Open GabenGar opened 1 year ago

GabenGar commented 1 year ago

The docs should explain the usecase because looking at the readme it looks like a less convenient URL. Didn't read the RFCs because they are tl;dr, as always.

jdesrosiers commented 1 year ago

The README certainly could say more here. I guess I expected that if you're looking for a URI library at all, you've already realized that URL isn't what need and you already know why you would need it.

It's an unfortunately situation that there are two competing specifications for URIs/URLs that aren't entirely compatible. There's the WHATWG spec and the various IETF specs. The URL class implemented in browsers and NodeJS implements the WHATWG spec, which means it's not going to be 100% compatible in situations where an IETF URI is expected, like JSON Schema. For example, IETF URIs allow for URIs without an authority component such as is used by the urn: scheme, urn:example:foo. This is not a valid WHATWG URL and the URL class will raise an error which is not what we want for something like JSON Schema that uses the IETF URI spec.

This library was created as a replacement for the uri-js which is the most used library for IETF URIs. I wanted a replacement because uri-js huge for some reason and it doesn't support IRIs. This implementation was not only much smaller, but also turned out to be much faster than both uri-js and URL.

GabenGar commented 1 year ago

I guess I expected that if you're looking for a URI library at all, you've already realized that URL isn't what need and you already know why you would need it.

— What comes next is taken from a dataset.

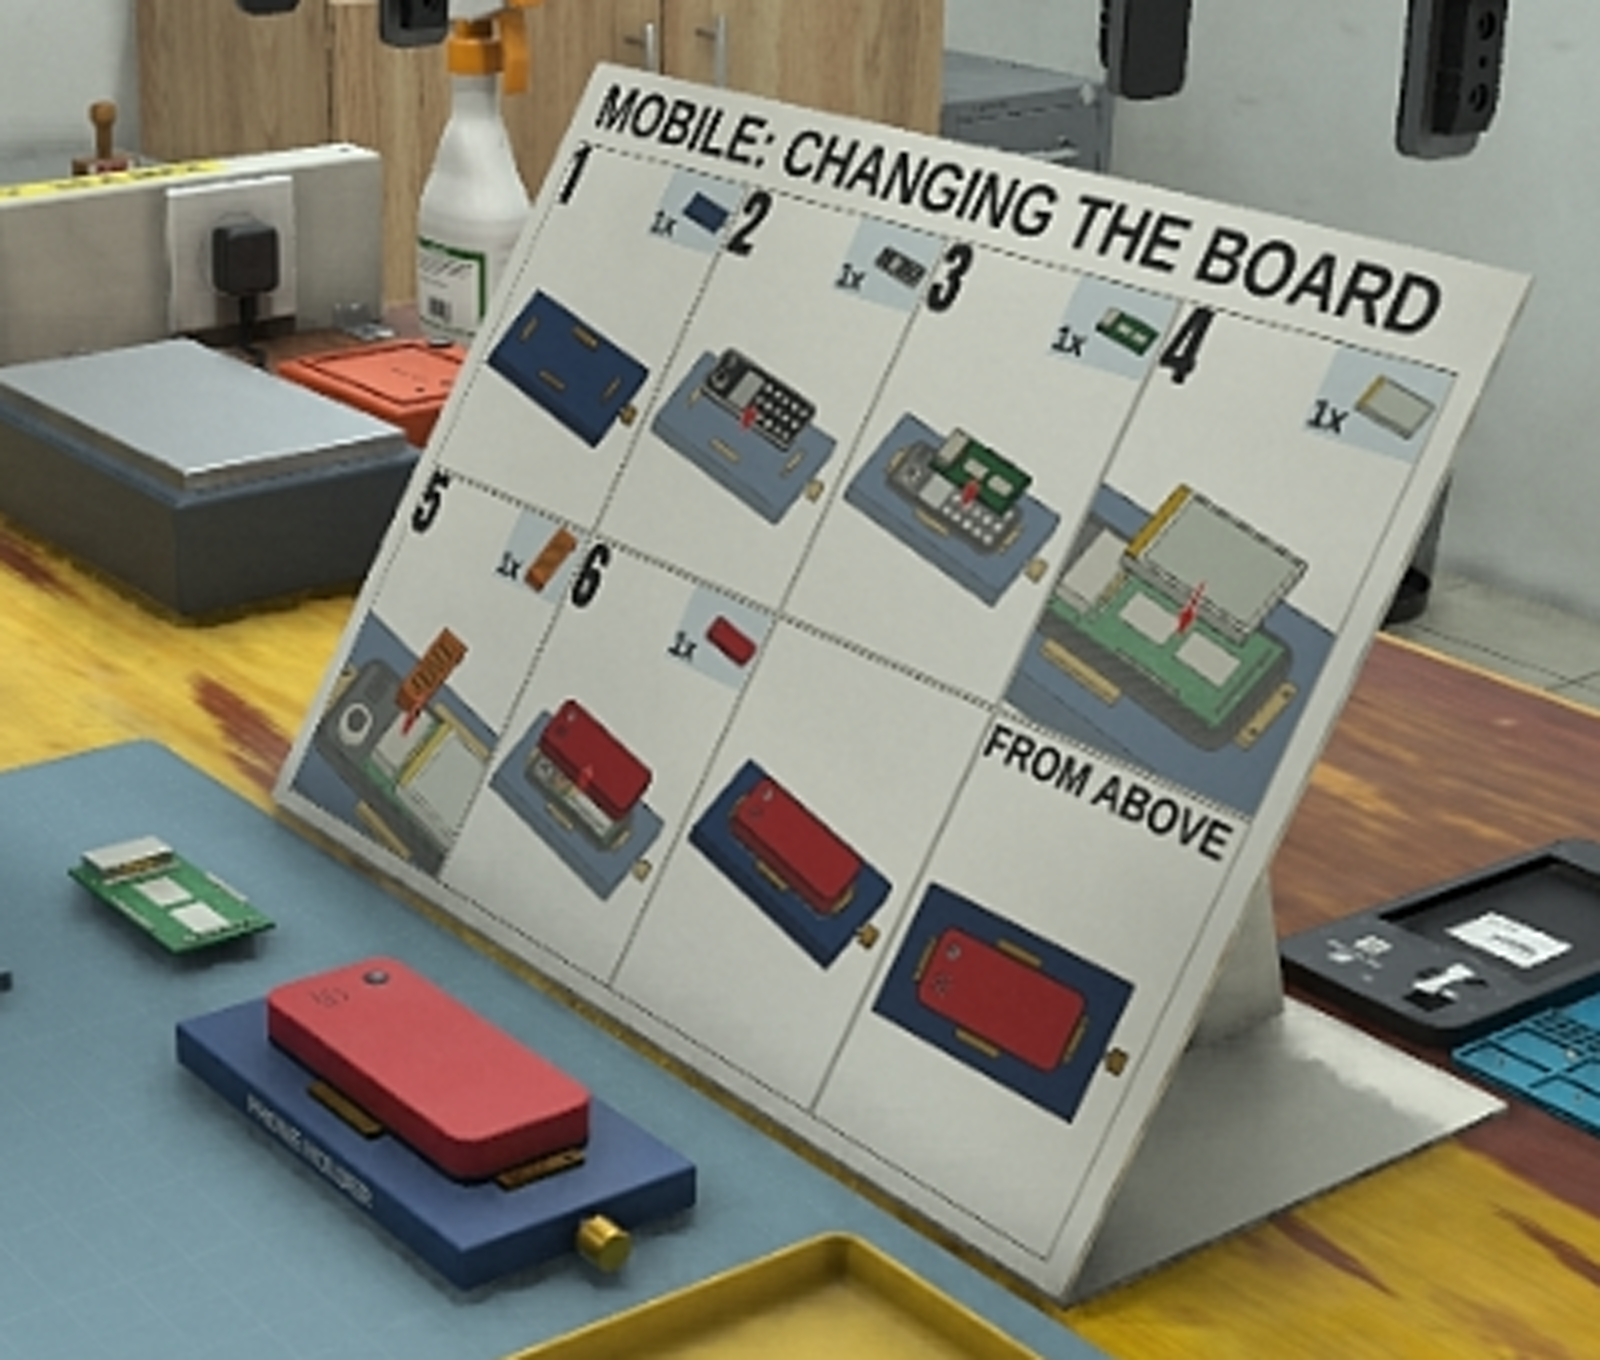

Well I was looking at repos onhyperjump-io, not searching specifically for an URI library. Always assumed URI is some sort of deprecated spec, hence browsers implementing URL and not URI, and was surprised this lib is not at least 5 years old.

jdesrosiers commented 1 year ago

Ha, no, it's not deprecated and it's still widely used. I think it would be hard to find an IETF RFC that doesn't reference RFC 3986. Generally, WHATWG URL is used by web browsers and IETF URI is used by things that defined in IETF RFCs.